A vendor’s assurance that the tool isn’t biased won’t cut it as a legal defense. For an assessment to be safely implemented as a hiring tool, it must be statistically validated—or a company leaves itself vulnerable to unintentional bias, Crotty says.
“For example, men and women may score differently on a broad statistical basis on personality tests, based on the way the questions are written,” he says. If these differences are statistically significant, using the test “could violate the EEOC’s regulations on tests and selection procedures.”
If the test has a disparate impact—disproportionately screening out a certain type of person—the employer has to be able to justify its use on the basis of business necessity.
“But for things like personality tests, it can be hard to show that it was that important in the selection process,” he says.
Gerhold cautions against rushing into selecting a vendor.

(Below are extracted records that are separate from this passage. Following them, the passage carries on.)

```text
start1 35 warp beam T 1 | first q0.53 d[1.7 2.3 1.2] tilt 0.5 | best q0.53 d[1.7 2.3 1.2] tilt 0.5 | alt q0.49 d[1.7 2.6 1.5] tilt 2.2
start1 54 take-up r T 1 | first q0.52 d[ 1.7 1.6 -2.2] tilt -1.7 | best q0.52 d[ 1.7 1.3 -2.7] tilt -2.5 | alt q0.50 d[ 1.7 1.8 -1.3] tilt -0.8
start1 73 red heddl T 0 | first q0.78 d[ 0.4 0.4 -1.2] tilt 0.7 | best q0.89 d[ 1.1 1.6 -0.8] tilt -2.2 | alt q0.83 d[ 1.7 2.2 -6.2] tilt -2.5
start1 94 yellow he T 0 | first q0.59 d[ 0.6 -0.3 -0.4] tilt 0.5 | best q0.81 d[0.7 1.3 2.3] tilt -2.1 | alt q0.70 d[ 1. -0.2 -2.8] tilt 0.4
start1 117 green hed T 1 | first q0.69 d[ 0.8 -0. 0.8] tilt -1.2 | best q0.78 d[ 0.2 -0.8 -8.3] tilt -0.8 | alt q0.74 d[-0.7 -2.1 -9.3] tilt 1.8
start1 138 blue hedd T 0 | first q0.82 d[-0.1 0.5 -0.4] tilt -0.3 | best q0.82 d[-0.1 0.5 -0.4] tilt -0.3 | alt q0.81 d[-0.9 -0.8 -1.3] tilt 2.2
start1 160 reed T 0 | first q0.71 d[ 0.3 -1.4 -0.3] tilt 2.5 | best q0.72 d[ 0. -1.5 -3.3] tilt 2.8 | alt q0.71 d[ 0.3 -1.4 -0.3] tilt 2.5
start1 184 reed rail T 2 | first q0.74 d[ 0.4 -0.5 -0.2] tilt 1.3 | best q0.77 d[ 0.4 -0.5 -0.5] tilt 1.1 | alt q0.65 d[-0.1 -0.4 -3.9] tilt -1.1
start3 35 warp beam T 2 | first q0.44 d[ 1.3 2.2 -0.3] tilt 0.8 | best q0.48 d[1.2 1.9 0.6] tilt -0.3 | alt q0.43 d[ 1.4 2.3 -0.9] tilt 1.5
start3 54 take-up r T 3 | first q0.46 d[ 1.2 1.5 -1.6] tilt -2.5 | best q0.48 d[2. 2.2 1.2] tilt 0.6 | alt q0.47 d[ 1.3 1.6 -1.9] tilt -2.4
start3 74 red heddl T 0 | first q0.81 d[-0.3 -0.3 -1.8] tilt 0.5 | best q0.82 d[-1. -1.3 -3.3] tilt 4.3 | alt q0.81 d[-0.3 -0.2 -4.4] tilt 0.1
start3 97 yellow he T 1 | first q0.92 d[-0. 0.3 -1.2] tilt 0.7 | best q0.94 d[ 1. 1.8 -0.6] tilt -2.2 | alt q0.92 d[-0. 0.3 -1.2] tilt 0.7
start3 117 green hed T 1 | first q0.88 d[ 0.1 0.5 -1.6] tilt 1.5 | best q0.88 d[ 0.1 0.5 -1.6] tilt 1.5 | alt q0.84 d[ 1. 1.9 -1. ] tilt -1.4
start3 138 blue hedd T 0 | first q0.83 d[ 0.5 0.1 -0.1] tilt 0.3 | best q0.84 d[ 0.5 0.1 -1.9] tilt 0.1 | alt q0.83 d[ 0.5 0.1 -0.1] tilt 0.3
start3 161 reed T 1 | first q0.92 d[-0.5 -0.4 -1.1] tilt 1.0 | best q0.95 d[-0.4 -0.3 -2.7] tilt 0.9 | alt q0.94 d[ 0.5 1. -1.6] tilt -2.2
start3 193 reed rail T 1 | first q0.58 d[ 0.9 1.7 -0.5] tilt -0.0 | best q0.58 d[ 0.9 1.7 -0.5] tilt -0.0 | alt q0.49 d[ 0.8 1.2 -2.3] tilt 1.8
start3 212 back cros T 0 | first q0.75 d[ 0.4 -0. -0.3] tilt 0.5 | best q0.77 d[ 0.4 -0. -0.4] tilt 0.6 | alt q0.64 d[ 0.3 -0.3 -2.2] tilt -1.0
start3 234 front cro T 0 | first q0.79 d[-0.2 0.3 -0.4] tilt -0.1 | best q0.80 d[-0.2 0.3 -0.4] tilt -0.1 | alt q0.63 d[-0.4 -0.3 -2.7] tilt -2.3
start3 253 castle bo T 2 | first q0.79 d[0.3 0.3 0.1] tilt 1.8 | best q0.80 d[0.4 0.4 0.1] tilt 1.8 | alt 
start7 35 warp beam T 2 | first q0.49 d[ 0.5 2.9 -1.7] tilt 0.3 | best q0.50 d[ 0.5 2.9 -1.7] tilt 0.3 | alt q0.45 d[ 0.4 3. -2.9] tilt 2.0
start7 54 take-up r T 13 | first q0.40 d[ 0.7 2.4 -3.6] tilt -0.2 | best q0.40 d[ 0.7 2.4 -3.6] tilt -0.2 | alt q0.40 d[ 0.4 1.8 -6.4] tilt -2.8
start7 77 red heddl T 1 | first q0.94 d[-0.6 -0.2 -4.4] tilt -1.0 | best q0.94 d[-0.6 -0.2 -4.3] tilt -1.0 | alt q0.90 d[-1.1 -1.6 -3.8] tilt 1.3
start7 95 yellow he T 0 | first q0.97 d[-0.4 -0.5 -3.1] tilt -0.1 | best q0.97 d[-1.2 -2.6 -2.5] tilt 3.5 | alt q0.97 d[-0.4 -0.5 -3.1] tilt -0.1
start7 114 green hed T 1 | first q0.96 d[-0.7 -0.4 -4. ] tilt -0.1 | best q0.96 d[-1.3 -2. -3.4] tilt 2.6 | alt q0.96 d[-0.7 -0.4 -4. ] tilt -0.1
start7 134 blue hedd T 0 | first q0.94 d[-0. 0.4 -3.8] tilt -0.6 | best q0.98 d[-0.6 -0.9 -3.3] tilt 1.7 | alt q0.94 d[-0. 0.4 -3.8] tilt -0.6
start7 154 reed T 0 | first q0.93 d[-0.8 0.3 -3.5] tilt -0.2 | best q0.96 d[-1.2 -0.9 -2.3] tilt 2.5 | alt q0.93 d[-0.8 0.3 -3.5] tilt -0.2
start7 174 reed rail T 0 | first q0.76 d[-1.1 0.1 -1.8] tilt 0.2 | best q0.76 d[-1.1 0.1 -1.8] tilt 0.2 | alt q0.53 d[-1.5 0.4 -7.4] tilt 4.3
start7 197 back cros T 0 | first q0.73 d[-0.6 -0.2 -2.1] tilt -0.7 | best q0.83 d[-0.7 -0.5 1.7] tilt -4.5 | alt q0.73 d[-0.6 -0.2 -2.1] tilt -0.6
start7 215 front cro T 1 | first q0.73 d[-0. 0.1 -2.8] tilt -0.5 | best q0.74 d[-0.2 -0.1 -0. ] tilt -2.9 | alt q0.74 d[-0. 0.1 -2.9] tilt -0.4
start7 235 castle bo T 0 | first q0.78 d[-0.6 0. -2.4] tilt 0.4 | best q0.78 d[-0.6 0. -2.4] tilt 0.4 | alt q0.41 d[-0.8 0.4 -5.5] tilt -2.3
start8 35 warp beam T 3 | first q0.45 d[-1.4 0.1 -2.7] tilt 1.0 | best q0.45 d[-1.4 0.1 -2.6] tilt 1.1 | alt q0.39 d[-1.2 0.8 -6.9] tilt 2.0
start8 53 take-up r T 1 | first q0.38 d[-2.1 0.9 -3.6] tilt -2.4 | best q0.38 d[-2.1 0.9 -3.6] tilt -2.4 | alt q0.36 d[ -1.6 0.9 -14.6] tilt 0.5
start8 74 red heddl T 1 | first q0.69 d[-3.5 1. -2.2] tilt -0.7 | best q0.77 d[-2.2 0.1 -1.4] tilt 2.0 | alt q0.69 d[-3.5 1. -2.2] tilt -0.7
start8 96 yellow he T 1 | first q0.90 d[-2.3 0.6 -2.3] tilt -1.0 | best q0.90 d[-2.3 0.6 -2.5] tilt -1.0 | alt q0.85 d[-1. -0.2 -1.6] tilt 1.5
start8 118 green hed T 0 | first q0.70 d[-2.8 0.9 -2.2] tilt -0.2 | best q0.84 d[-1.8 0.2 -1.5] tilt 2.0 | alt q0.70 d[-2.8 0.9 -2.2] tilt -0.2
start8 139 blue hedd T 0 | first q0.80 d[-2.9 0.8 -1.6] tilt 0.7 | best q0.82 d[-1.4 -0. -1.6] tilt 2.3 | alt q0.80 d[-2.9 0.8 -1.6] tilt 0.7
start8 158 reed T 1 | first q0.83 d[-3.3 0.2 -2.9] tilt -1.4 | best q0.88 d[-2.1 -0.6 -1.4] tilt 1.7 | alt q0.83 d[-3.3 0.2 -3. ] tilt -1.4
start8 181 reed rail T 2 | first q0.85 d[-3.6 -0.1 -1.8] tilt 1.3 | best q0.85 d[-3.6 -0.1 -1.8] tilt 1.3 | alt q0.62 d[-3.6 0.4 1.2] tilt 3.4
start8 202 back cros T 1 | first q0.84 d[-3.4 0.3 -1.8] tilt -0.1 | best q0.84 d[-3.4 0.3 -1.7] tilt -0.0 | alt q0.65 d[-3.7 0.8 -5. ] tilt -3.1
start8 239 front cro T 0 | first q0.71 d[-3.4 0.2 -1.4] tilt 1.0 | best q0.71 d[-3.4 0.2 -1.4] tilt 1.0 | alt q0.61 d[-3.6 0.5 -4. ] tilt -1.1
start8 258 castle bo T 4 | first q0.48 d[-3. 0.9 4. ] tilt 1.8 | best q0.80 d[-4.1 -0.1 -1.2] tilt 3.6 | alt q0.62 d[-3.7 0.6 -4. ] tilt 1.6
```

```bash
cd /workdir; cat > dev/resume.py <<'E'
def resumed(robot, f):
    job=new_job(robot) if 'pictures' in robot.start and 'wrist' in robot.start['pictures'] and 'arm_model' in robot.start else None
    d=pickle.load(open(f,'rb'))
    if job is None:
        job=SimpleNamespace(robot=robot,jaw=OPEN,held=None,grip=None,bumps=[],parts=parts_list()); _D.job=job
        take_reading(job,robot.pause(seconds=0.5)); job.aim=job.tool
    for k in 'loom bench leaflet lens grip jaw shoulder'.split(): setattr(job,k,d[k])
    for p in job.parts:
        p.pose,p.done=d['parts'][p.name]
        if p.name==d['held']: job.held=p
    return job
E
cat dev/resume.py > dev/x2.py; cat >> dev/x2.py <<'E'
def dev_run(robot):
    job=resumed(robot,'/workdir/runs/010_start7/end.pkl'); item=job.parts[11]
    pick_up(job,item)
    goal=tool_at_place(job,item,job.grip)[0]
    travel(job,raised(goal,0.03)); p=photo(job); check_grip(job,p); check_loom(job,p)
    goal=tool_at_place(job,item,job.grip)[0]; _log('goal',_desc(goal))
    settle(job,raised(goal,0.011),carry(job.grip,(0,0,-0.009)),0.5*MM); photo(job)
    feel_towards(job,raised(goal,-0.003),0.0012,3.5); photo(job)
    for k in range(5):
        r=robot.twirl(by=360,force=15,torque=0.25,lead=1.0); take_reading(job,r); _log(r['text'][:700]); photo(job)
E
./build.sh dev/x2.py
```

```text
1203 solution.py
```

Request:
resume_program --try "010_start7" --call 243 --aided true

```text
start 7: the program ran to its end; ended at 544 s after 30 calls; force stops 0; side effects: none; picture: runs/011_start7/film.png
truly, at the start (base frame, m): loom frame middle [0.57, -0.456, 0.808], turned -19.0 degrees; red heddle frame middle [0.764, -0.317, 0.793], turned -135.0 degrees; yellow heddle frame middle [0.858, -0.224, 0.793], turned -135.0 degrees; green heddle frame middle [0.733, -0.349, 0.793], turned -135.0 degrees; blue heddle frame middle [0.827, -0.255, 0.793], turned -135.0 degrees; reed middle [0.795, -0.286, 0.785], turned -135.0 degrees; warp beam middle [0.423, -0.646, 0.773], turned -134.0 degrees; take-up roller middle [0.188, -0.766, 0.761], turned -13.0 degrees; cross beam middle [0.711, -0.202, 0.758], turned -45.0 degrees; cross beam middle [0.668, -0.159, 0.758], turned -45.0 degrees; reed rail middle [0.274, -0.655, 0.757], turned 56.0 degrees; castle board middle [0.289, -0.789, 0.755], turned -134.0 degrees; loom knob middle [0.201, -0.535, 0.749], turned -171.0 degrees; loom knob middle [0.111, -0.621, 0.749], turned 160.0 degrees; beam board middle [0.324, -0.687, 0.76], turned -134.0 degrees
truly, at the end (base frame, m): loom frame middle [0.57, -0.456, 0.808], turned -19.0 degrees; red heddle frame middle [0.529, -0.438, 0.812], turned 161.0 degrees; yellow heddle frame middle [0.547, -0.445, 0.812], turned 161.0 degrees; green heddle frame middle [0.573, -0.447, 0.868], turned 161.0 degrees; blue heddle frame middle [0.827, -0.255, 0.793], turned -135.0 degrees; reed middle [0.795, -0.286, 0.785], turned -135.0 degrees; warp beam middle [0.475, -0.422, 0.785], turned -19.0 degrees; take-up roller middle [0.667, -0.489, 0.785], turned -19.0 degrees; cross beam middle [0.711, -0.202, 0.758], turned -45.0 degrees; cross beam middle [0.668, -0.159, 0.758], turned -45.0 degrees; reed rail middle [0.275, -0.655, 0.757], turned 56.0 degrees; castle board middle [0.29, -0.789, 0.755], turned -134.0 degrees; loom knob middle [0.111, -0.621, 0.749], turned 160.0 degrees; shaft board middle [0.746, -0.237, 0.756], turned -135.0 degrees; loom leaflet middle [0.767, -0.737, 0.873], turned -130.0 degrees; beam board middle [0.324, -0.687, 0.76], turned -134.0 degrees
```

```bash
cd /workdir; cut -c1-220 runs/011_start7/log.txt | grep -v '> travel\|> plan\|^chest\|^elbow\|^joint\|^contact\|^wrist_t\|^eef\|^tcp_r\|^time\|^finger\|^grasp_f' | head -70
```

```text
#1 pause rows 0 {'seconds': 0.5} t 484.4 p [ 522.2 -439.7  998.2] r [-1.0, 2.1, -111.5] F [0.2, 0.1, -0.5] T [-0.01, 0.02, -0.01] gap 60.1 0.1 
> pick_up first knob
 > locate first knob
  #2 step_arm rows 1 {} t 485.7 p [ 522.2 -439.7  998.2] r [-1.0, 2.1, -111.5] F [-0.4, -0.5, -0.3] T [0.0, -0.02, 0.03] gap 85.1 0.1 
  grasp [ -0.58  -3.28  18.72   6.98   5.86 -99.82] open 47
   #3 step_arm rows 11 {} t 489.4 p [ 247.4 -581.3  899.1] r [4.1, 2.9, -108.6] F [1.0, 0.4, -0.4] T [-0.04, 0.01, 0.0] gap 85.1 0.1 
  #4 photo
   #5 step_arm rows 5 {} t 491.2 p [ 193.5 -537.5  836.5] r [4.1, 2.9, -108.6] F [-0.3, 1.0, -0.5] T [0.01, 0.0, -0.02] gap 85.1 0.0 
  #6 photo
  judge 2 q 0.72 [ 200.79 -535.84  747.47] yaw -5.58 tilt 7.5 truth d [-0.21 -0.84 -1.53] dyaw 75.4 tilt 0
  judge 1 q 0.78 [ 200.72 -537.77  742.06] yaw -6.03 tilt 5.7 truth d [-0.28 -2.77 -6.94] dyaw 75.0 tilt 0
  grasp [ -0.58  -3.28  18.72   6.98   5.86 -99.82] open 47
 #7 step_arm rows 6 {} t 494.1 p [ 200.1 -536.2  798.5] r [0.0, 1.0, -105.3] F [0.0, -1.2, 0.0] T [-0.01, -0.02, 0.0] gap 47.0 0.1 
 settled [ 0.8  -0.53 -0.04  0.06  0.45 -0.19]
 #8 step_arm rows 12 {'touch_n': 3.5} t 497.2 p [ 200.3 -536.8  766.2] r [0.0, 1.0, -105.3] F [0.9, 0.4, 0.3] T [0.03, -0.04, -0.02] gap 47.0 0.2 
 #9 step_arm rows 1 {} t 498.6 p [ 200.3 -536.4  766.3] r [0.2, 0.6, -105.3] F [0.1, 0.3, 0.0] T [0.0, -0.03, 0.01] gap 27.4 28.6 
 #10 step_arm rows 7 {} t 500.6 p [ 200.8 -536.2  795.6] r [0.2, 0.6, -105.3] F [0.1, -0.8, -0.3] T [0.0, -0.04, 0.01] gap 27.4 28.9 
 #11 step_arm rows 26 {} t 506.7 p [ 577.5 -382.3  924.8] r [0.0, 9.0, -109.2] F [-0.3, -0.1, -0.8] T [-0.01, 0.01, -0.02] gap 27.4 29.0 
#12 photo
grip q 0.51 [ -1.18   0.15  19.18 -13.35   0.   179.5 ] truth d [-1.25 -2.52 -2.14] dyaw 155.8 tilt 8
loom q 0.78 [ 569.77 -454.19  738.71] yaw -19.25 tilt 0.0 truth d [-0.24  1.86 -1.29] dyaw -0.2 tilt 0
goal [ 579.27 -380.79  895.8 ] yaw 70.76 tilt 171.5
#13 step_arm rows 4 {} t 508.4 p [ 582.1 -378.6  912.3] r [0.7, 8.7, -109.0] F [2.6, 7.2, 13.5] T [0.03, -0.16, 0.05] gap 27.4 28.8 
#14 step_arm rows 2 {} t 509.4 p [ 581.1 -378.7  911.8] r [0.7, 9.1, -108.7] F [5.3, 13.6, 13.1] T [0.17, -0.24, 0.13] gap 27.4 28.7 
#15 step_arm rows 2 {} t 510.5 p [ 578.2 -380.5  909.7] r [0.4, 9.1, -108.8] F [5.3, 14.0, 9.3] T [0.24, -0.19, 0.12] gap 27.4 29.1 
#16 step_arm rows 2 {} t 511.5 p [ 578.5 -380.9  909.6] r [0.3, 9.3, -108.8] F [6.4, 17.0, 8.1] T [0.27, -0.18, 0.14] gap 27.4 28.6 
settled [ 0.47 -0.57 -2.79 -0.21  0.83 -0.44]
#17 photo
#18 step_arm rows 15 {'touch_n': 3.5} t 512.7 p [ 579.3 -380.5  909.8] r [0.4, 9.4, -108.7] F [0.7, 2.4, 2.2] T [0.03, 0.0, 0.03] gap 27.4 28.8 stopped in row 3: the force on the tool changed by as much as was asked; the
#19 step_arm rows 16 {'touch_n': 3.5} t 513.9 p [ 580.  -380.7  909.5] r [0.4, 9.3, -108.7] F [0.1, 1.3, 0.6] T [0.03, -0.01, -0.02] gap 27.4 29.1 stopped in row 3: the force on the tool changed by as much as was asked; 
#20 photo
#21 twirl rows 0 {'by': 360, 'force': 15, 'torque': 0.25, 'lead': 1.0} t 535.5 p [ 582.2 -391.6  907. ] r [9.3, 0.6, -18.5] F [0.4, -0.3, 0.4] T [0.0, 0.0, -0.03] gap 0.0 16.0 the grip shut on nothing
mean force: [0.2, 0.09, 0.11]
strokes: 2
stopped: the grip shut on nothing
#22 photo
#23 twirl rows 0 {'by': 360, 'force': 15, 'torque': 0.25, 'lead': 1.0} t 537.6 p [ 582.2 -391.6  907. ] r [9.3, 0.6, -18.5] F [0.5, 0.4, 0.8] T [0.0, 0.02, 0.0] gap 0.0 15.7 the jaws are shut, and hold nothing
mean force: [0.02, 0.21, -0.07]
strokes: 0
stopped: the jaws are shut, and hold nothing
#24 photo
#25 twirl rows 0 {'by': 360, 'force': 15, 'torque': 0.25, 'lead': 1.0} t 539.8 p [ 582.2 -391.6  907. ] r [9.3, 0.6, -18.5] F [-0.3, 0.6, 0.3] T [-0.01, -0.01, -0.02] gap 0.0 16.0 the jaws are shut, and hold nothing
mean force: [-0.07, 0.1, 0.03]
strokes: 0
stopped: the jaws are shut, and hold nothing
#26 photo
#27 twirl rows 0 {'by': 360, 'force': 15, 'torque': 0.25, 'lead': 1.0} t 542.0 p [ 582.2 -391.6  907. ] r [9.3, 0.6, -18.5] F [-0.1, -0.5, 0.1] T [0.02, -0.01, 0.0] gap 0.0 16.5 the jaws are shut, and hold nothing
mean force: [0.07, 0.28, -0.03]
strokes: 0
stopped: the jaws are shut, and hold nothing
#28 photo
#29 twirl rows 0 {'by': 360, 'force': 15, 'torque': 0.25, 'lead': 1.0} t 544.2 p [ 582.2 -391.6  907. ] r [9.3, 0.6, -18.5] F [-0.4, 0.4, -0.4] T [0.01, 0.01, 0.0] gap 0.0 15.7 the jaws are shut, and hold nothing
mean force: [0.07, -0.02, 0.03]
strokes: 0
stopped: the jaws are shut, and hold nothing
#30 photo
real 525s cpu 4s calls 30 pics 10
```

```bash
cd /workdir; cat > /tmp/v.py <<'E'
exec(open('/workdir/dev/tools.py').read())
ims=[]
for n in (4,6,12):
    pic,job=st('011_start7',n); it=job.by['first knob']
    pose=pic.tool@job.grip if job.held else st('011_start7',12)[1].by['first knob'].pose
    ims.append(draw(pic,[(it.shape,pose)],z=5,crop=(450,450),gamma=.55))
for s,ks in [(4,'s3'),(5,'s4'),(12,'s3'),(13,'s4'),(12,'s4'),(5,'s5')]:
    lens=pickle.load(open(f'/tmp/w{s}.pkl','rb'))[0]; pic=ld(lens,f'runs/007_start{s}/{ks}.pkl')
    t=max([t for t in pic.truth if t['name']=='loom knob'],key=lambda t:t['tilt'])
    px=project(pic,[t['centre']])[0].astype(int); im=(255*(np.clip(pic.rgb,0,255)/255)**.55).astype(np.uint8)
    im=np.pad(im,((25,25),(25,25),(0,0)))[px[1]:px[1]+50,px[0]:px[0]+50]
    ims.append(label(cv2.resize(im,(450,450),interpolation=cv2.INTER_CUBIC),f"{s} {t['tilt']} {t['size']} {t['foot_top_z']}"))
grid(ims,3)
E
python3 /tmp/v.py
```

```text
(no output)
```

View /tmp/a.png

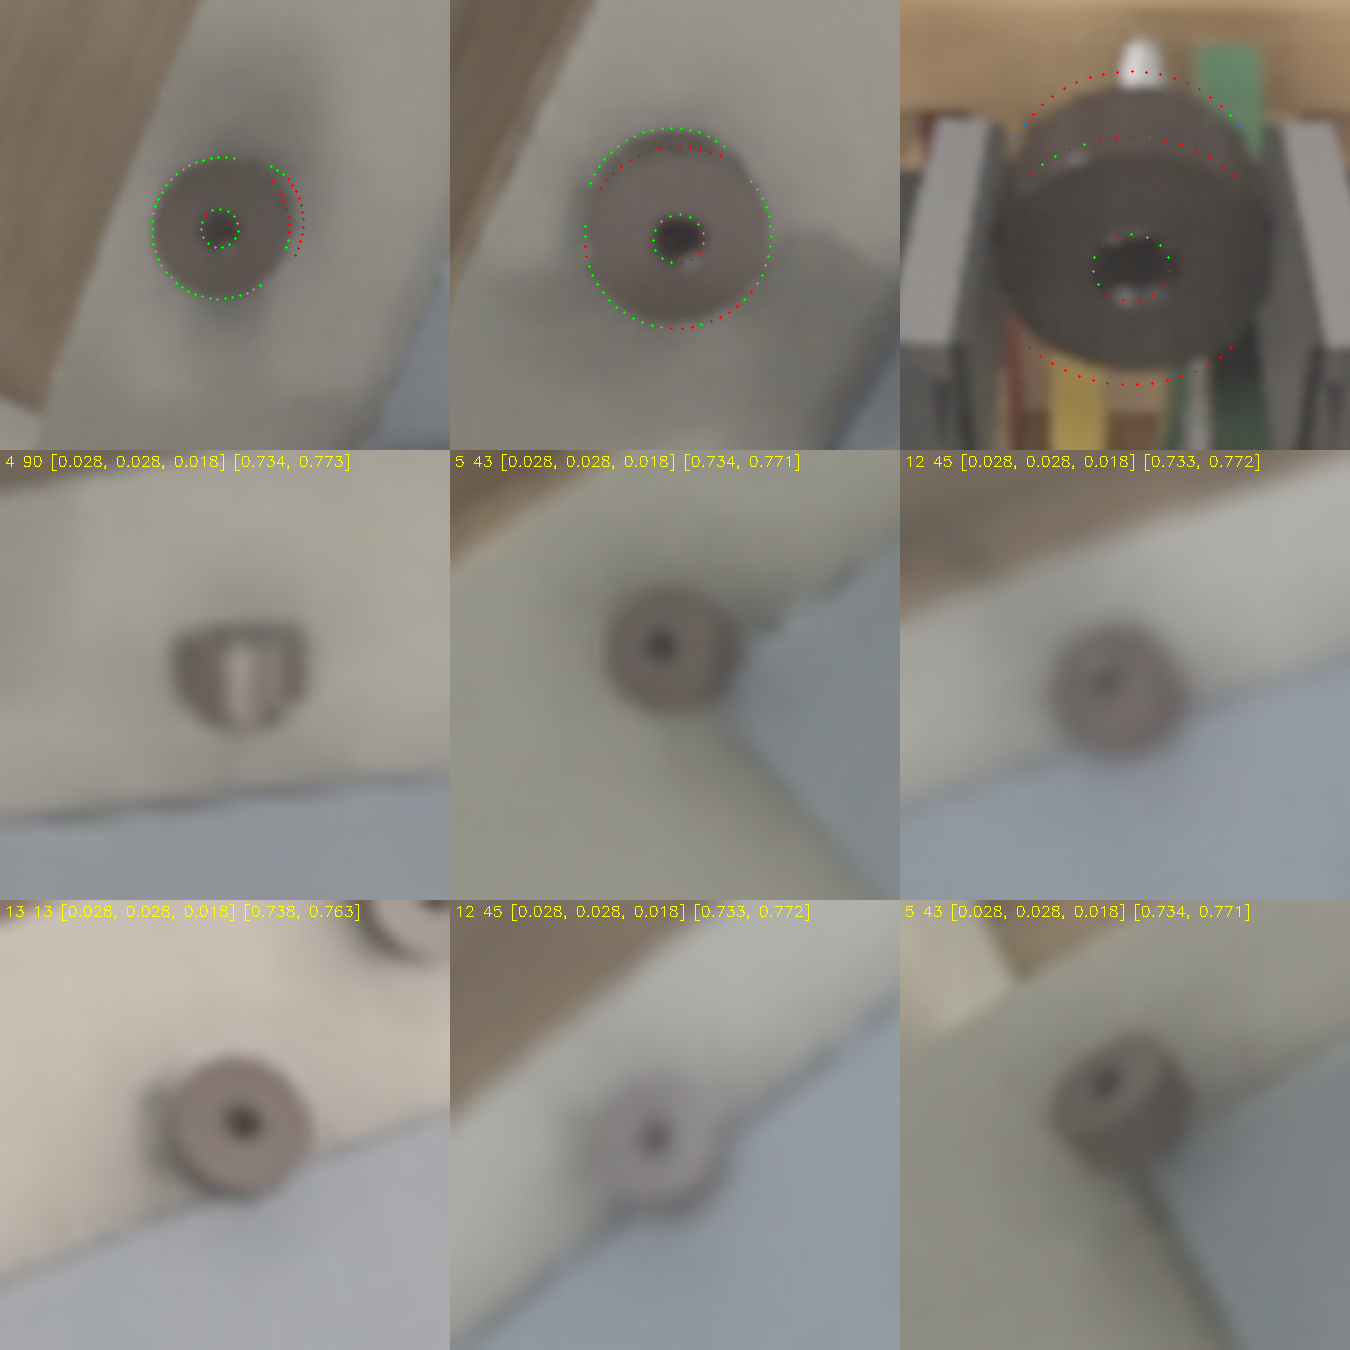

In addition to asking whether the assessment has been validated, HR professionals also should ask by who and on which populations.
“Are the mean scores similar or the same for men and women, for those over and under 40, for people of different races and national origins?” he suggests asking. “If not, using the assessment isn’t ethical and your company could get in serious trouble.”
It’s worth noting that there are many assessments that have been proved to hold steady across different protected classes. The Hogan Personality Inventory Assessment is just one better-known example. For a study published in Personnel Psychology, Deniz Ones, a professor of industrial psychology at the University of Minnesota in Minneapolis, pooled hundreds of studies that looked at personality assessments and bias. Overall, her research shows, there were no consistent race and ethnicity differences on these measures.
“But just like any product used by HR professionals, there are professionally developed tests that are excellent and there are ones that have been put together with little psychometric and statistical expertise. It’s buyer beware,” she says.
A strong—and fair—test takes both psychological and psychometric expertise to develop, and the process to develop and refine the test can often take several years, she says. “The questions and the test itself must go through a series of statistical hurdles and checks on fairness before they can be finalized,” she says.
Operator ErrorBias vulnerability can originate outside of the assessment tool as well. Gerhold says he’s seen HR professionals set the bar so high for certain scores that they screened out virtually all of the candidates. And while that might not affect one particular class of candidates, it means culling the candidate pool unnecessarily—leaving perhaps the best potential hires on the sidelines. “For example, with the Five-Factor Model, one of the traits is conscientiousness,” he says. “If you set that at the 90th percentile, you’ll screen out people who might excel on the job. That doesn’t make sense. Set it at the 50th percentile, so you’re screening for enough of an empathy level.” Andrus at Seraphic Group uses the Behavioral Strategies Assessment, which includes a questionnaire, an essay, a two-hour validation session, and a debriefing with the hiring manager and HR professional. When interpreting behavior scores, she tries to keep a recent experience top of mind. One job candidate was flagged as a potential fit for the role, but it was noted that he’d likely have a certain issue that would require coaching. “So we hired him and coached him on the issue—and he overcame it and is now a great asset,” she says. “With every hire, that’s really the case at some level.”